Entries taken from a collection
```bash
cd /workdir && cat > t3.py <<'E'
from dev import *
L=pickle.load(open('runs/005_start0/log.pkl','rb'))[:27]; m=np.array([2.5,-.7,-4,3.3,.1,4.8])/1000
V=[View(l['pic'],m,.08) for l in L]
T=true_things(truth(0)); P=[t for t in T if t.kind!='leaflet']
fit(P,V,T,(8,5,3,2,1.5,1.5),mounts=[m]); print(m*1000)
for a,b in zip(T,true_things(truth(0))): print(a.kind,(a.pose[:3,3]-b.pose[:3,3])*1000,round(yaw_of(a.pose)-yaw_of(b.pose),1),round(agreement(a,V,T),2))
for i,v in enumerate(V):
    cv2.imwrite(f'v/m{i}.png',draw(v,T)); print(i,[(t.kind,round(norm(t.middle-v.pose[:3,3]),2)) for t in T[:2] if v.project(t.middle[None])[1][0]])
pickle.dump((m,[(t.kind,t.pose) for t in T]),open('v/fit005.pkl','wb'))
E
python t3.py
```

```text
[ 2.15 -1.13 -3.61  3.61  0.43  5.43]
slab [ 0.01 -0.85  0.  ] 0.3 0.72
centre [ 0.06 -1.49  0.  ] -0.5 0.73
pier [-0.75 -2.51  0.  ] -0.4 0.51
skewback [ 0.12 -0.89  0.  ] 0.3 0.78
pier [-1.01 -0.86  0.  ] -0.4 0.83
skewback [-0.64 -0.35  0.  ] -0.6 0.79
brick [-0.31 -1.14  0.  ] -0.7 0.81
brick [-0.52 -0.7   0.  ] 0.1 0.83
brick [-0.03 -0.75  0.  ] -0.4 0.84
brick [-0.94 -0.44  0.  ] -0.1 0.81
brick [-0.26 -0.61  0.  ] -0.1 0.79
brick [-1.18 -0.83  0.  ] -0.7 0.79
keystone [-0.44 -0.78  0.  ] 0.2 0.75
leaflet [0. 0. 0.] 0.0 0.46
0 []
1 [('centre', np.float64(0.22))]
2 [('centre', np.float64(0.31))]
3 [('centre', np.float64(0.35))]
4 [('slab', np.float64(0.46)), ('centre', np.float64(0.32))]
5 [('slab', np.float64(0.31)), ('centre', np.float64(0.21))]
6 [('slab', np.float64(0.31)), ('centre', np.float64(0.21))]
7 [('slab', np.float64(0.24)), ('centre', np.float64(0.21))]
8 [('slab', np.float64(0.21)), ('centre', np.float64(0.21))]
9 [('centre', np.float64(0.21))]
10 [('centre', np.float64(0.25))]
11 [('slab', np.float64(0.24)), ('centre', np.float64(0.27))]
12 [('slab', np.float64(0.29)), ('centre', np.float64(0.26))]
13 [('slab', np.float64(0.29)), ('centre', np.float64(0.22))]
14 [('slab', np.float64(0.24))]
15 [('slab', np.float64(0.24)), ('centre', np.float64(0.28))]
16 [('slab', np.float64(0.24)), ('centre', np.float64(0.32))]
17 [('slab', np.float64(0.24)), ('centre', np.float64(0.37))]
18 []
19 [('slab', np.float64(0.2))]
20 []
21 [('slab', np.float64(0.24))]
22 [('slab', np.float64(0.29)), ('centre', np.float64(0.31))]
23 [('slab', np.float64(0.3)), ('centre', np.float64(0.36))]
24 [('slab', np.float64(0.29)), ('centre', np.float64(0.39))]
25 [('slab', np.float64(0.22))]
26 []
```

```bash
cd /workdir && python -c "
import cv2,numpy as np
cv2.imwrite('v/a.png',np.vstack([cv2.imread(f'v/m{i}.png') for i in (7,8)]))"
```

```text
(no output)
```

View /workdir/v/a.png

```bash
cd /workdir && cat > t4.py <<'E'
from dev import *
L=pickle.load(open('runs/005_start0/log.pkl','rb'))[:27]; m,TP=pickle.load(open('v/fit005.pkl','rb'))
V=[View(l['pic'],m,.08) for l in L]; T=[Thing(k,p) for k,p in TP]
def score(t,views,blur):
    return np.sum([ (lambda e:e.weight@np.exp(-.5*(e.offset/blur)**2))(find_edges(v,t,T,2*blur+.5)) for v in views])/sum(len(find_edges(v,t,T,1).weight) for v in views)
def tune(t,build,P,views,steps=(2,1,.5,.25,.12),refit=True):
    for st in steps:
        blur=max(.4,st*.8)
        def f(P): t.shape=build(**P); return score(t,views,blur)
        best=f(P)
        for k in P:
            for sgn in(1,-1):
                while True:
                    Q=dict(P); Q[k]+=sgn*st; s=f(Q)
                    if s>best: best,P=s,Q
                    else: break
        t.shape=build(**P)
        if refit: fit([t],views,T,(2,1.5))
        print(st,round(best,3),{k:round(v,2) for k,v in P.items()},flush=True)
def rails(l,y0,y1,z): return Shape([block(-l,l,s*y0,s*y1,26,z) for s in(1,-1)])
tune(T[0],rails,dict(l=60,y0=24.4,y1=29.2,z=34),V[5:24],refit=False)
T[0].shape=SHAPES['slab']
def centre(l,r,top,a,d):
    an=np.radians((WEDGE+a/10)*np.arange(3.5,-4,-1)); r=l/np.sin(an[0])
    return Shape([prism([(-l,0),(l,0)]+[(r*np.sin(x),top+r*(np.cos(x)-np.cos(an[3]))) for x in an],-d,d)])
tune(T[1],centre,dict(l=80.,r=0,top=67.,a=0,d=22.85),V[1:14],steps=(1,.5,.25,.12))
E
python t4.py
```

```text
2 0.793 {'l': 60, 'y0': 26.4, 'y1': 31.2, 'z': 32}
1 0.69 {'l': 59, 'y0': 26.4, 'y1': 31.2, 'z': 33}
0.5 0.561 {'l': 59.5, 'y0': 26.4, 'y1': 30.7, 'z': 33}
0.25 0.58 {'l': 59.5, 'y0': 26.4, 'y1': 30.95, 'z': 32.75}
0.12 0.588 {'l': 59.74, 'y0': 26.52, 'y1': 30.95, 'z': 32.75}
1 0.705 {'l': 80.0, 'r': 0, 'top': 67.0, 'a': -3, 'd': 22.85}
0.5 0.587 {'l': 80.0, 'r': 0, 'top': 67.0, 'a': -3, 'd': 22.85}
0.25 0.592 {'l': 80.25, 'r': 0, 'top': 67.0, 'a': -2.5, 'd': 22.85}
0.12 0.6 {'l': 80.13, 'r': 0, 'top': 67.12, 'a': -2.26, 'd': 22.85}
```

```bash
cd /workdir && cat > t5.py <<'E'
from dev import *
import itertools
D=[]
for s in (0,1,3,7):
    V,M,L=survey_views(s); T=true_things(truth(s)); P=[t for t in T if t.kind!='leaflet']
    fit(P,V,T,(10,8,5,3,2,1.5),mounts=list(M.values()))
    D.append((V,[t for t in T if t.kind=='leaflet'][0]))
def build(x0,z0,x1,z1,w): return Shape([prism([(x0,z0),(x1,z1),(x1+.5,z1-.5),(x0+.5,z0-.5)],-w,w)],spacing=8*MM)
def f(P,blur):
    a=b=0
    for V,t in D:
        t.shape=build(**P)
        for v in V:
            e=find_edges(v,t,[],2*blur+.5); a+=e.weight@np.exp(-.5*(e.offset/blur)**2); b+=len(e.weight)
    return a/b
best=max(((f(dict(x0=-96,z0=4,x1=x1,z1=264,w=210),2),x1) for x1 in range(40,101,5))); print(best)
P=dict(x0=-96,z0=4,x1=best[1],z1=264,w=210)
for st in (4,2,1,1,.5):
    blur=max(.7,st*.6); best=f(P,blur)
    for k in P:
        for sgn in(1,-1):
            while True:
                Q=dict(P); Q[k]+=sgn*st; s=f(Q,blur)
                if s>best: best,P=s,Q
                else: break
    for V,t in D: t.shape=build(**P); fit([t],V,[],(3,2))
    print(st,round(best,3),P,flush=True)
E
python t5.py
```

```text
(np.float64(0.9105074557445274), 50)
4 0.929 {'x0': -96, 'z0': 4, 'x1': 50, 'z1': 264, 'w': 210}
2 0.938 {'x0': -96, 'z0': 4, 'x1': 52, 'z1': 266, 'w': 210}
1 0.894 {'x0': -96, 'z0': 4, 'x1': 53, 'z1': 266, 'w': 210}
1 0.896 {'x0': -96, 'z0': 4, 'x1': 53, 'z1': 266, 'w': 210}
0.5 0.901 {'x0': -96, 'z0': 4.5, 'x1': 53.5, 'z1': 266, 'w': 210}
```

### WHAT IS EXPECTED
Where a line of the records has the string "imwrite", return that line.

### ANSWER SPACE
    cv2.imwrite(f'v/m{i}.png',draw(v,T)); print(i,[(t.kind,round(norm(t.middle-v.pose[:3,3]),2)) for t in T[:2] if v.project(t.middle[None])[1][0]])
cv2.imwrite('v/a.png',np.vstack([cv2.imread(f'v/m{i}.png') for i in (7,8)]))"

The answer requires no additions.